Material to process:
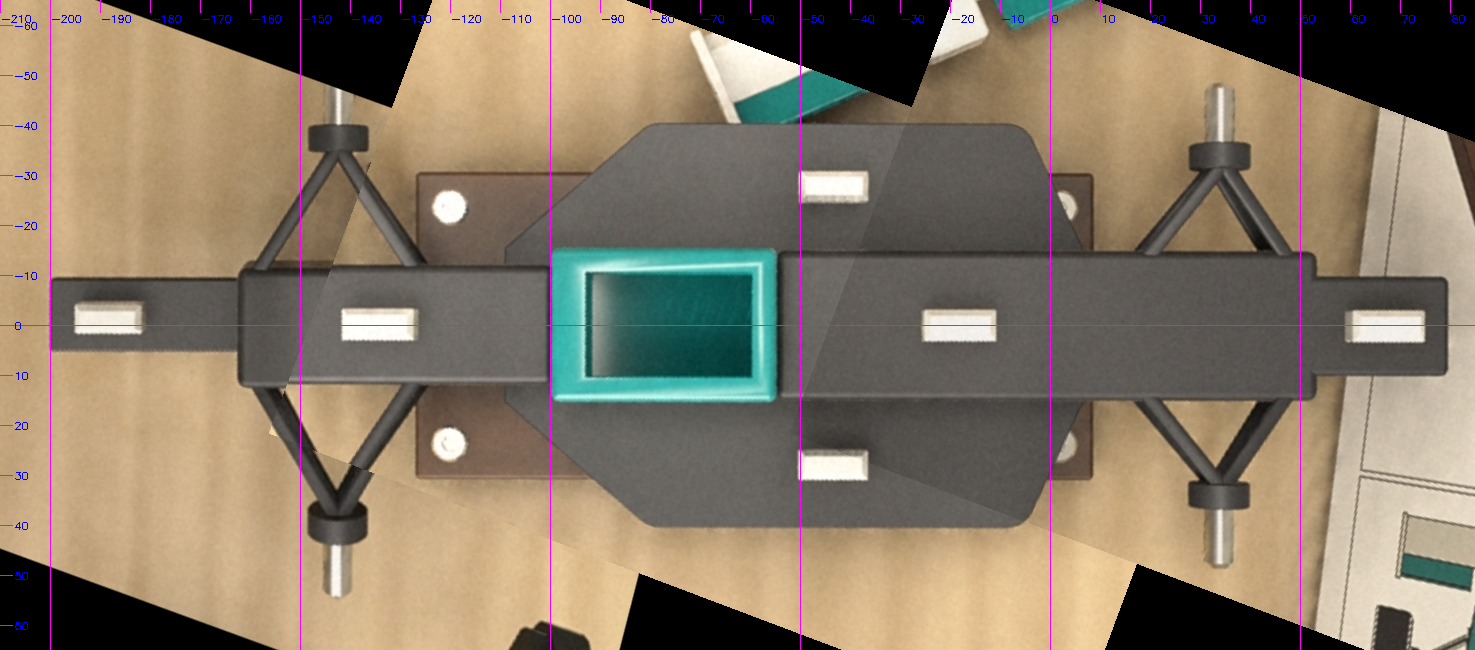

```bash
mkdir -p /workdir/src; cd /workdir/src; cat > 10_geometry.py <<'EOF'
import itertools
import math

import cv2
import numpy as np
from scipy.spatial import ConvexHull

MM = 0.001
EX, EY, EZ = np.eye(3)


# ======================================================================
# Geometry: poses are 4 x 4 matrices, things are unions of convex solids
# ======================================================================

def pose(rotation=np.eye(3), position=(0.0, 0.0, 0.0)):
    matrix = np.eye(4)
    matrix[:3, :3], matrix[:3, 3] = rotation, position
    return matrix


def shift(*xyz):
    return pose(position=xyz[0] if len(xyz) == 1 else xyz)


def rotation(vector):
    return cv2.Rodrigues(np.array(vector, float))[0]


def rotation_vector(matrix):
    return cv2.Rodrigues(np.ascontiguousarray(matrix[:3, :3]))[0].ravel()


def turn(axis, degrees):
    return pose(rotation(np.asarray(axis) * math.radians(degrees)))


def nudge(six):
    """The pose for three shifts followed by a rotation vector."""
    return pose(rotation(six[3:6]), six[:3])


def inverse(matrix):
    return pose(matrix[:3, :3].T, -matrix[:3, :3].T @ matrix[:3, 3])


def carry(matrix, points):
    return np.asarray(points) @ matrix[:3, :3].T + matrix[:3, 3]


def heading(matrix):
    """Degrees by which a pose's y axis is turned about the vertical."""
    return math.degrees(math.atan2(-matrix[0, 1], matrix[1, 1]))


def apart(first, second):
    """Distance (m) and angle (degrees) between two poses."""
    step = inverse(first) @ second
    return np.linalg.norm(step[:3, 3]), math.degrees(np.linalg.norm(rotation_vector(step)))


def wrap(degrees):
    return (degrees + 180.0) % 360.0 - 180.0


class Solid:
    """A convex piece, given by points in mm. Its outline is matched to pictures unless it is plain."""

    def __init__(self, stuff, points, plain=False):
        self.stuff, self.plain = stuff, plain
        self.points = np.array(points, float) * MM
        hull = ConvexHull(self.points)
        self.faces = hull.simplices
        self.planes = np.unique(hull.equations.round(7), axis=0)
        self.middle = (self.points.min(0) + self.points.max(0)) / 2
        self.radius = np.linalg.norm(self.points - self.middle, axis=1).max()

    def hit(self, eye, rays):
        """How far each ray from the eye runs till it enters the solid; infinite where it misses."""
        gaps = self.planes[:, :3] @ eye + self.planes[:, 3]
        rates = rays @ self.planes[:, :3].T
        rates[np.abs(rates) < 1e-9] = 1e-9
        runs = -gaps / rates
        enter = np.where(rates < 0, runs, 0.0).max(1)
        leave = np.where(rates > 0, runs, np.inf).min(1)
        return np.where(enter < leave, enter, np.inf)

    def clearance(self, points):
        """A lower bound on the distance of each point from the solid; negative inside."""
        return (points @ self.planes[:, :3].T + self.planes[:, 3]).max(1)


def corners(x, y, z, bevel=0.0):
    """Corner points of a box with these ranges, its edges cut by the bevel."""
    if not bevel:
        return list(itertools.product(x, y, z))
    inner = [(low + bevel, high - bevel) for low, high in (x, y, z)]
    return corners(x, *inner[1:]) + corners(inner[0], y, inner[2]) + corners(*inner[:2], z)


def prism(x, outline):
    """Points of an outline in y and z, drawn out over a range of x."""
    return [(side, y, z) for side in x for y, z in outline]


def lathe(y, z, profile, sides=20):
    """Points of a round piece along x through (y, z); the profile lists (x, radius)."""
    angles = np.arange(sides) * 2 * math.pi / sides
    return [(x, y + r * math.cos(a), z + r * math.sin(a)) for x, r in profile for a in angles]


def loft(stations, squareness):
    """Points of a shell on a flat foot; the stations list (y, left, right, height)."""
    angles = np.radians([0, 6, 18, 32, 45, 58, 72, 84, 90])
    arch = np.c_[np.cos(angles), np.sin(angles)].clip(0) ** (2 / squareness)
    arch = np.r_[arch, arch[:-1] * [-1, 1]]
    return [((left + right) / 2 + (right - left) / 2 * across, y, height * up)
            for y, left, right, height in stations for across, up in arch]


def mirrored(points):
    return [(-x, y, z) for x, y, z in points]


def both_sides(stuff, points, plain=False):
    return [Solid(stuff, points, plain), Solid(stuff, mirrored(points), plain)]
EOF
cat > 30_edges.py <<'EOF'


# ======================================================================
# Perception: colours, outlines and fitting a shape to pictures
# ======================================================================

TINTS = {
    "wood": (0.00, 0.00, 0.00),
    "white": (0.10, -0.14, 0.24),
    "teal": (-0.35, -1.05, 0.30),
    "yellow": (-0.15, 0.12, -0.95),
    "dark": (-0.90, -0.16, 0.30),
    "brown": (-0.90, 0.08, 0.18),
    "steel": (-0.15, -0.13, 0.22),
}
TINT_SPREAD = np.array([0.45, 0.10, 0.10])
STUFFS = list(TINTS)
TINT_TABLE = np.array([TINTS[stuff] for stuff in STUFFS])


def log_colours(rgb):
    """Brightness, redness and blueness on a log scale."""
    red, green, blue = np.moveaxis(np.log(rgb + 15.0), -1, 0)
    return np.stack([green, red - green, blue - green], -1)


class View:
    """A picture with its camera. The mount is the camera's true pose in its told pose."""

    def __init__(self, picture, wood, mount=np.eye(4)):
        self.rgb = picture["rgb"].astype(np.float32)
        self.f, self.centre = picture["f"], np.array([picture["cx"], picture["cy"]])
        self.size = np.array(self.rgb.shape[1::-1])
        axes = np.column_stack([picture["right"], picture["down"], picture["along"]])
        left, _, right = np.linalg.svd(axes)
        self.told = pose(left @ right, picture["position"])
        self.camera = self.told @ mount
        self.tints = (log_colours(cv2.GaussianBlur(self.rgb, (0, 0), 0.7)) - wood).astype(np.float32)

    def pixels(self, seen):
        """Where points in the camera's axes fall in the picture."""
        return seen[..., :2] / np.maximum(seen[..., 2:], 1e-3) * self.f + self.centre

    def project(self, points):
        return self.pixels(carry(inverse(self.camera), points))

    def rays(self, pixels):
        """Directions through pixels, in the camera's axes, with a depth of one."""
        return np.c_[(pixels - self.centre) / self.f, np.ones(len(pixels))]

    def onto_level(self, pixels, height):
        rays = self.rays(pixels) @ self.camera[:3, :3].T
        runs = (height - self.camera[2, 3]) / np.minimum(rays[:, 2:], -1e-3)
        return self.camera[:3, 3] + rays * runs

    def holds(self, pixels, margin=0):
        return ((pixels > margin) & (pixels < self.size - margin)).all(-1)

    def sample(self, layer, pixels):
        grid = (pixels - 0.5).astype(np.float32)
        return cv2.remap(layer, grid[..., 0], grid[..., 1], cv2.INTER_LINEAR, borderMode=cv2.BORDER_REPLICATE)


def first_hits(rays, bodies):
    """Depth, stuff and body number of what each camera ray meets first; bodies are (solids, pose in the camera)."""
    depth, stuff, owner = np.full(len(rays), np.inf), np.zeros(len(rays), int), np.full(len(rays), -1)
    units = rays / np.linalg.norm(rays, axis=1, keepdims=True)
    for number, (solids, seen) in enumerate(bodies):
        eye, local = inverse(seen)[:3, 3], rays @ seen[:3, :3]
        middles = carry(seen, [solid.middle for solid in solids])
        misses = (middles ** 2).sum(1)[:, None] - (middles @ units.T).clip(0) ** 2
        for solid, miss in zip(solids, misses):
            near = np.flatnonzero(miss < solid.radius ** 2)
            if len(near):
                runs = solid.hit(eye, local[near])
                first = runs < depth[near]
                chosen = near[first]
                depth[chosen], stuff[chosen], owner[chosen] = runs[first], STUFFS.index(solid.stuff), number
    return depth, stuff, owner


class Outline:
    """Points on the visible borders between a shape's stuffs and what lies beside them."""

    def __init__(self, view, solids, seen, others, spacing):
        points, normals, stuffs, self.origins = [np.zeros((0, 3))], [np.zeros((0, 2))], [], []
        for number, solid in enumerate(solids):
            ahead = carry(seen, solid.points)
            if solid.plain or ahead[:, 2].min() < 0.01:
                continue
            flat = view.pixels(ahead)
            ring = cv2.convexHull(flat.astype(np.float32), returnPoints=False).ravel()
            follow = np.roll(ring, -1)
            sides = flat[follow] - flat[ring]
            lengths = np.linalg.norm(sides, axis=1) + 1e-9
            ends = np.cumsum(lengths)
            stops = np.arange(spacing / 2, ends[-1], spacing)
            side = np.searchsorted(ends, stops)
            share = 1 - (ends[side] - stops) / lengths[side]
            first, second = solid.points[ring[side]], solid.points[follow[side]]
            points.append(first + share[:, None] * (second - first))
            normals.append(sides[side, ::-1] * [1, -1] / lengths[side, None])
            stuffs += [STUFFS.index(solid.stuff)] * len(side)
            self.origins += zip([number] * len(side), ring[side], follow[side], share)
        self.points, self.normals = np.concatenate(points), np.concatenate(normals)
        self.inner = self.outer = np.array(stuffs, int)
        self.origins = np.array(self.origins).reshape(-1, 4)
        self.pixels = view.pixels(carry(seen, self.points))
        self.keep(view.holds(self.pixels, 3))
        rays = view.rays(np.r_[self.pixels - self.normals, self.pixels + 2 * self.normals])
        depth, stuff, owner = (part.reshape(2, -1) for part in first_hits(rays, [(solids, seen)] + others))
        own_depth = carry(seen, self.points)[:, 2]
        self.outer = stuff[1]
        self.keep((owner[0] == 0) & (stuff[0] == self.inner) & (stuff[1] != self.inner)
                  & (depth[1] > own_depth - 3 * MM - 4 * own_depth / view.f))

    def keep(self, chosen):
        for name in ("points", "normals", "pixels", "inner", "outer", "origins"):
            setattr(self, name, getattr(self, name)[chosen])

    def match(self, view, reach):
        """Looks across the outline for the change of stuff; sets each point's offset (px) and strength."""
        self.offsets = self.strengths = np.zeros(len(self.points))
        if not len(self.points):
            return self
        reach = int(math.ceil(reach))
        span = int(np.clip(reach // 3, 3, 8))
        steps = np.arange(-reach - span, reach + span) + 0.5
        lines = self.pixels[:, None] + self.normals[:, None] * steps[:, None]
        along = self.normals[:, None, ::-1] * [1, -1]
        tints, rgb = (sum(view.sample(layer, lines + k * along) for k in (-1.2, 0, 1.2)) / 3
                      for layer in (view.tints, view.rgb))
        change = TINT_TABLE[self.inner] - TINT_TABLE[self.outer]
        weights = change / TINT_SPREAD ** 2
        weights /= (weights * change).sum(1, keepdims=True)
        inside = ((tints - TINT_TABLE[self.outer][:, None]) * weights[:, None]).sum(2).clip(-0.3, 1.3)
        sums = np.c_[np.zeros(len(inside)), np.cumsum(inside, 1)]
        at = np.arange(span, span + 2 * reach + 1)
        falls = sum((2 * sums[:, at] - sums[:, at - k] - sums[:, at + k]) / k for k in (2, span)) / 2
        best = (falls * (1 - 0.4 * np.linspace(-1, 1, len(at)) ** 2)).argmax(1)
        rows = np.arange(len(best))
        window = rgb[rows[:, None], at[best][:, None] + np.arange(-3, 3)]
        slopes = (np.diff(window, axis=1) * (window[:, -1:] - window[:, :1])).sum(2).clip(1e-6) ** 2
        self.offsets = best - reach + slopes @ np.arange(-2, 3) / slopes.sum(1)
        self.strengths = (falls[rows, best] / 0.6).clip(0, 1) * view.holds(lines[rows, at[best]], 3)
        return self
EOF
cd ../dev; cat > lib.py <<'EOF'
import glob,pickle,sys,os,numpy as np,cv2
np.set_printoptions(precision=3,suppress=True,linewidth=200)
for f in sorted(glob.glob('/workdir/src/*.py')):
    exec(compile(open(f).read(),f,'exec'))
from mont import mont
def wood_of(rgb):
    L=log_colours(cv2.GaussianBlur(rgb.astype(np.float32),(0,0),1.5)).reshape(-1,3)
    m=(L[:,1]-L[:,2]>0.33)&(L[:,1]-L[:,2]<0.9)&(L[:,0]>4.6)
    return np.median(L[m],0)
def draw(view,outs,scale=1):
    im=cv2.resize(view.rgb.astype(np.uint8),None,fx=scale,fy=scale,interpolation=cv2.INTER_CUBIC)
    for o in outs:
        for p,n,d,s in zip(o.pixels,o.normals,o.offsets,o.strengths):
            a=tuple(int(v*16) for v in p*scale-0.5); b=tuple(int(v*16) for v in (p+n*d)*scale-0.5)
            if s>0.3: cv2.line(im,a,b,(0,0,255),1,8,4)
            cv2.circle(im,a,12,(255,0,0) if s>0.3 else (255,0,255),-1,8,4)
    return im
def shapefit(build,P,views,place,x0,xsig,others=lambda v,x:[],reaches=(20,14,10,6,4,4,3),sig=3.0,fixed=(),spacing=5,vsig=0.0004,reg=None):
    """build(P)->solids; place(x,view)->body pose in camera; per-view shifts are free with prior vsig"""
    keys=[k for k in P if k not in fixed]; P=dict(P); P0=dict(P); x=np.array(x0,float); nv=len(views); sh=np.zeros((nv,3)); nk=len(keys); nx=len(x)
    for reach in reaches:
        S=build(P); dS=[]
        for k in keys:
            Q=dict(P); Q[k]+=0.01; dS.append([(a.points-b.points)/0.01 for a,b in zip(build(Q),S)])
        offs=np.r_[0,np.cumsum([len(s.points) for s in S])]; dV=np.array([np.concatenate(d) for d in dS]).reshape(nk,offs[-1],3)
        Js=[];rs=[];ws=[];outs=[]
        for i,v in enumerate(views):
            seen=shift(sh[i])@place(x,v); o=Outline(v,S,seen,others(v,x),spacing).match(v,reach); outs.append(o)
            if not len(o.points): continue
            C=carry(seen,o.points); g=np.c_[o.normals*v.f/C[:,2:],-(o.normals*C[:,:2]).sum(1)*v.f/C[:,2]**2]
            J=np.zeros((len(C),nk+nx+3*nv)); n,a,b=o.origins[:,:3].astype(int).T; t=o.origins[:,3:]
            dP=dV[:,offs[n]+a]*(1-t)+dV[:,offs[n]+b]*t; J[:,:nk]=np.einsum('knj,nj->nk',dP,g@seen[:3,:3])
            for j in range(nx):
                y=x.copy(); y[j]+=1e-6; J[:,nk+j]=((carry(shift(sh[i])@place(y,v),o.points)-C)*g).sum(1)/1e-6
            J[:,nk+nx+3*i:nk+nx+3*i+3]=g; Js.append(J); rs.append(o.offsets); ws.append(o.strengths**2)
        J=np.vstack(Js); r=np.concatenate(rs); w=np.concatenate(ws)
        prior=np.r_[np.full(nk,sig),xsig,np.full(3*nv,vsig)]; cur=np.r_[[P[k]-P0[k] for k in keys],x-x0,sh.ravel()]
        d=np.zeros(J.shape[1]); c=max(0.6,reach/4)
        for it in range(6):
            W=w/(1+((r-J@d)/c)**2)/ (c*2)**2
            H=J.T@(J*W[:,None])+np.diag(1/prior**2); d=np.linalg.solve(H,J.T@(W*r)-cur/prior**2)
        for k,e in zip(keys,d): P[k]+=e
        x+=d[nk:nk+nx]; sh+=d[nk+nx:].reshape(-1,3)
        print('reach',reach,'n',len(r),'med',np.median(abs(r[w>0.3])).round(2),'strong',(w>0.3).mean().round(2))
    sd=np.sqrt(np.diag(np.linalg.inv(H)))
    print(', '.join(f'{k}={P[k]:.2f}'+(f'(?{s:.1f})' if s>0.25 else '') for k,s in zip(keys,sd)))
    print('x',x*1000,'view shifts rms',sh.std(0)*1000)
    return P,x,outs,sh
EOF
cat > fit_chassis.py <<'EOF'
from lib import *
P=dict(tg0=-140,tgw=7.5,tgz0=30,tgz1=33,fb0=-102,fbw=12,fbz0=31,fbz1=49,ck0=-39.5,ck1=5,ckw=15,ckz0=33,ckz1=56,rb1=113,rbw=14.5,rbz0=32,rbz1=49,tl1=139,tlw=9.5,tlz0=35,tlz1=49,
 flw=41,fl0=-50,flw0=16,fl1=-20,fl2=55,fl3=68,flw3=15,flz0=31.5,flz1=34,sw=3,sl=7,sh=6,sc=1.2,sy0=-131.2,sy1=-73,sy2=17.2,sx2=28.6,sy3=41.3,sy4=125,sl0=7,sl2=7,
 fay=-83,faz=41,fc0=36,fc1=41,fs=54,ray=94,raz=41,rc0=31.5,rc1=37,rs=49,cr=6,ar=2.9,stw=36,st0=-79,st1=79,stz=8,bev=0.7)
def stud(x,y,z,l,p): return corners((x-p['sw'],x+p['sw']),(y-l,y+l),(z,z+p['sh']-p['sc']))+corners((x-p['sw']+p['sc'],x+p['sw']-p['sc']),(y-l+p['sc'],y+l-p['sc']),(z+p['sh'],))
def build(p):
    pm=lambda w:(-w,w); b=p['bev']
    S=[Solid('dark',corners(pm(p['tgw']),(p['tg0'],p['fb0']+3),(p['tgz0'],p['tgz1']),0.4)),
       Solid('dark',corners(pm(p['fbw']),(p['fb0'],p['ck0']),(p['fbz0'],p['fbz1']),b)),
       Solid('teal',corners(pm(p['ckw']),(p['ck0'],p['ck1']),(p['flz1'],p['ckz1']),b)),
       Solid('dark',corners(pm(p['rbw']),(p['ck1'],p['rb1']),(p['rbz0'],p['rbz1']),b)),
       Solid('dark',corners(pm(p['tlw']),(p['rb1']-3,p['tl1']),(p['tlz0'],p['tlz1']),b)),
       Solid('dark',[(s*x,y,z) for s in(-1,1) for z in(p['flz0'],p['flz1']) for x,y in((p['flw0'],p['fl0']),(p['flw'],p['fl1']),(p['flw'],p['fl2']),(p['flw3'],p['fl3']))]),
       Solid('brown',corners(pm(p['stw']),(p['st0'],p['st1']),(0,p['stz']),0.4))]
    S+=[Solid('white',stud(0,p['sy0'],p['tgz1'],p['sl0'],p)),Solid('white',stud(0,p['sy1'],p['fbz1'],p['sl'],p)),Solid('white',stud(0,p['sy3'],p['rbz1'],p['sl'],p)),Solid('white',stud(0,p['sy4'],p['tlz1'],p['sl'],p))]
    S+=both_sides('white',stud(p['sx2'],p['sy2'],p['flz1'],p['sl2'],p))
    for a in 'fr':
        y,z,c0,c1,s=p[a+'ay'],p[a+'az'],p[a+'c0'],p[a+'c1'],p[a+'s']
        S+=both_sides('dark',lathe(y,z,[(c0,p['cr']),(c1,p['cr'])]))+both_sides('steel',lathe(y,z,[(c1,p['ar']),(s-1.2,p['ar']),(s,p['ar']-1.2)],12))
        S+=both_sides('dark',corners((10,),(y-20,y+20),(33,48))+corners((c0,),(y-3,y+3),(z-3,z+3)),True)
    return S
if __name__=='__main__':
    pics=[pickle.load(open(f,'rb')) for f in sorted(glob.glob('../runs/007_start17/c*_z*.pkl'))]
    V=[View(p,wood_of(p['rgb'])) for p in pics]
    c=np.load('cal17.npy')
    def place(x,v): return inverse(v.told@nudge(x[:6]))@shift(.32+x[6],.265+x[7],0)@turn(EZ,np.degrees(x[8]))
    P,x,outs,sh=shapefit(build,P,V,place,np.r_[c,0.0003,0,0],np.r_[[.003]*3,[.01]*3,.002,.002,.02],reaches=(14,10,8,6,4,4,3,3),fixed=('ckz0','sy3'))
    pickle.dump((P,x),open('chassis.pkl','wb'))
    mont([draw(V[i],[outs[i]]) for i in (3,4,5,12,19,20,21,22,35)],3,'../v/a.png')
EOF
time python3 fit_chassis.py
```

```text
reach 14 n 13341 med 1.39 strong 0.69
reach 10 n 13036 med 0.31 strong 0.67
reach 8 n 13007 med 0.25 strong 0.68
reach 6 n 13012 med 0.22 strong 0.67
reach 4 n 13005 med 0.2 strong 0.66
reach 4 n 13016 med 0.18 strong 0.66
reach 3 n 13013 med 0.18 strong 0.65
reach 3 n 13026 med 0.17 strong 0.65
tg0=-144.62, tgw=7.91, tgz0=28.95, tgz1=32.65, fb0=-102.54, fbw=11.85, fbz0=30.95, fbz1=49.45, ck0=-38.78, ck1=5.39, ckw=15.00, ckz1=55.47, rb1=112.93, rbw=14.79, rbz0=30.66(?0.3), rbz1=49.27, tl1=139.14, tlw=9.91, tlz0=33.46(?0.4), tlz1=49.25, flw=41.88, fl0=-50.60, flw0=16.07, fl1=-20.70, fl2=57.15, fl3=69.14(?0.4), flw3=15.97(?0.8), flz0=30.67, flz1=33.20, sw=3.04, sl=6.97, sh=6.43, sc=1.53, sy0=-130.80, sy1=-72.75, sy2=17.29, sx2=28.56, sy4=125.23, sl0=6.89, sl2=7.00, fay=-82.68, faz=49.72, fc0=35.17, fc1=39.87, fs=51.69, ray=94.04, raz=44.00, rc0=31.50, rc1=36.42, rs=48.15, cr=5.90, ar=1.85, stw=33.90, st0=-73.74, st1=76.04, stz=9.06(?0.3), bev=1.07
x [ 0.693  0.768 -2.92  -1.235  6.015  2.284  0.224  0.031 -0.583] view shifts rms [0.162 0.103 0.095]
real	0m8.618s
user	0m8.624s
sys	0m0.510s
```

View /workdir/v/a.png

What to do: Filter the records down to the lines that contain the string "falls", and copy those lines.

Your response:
        falls = sum((2 * sums[:, at] - sums[:, at - k] - sums[:, at + k]) / k for k in (2, span)) / 2
        best = (falls * (1 - 0.4 * np.linspace(-1, 1, len(at)) ** 2)).argmax(1)
        self.strengths = (falls[rows, best] / 0.6).clip(0, 1) * view.holds(lines[rows, at[best]], 3)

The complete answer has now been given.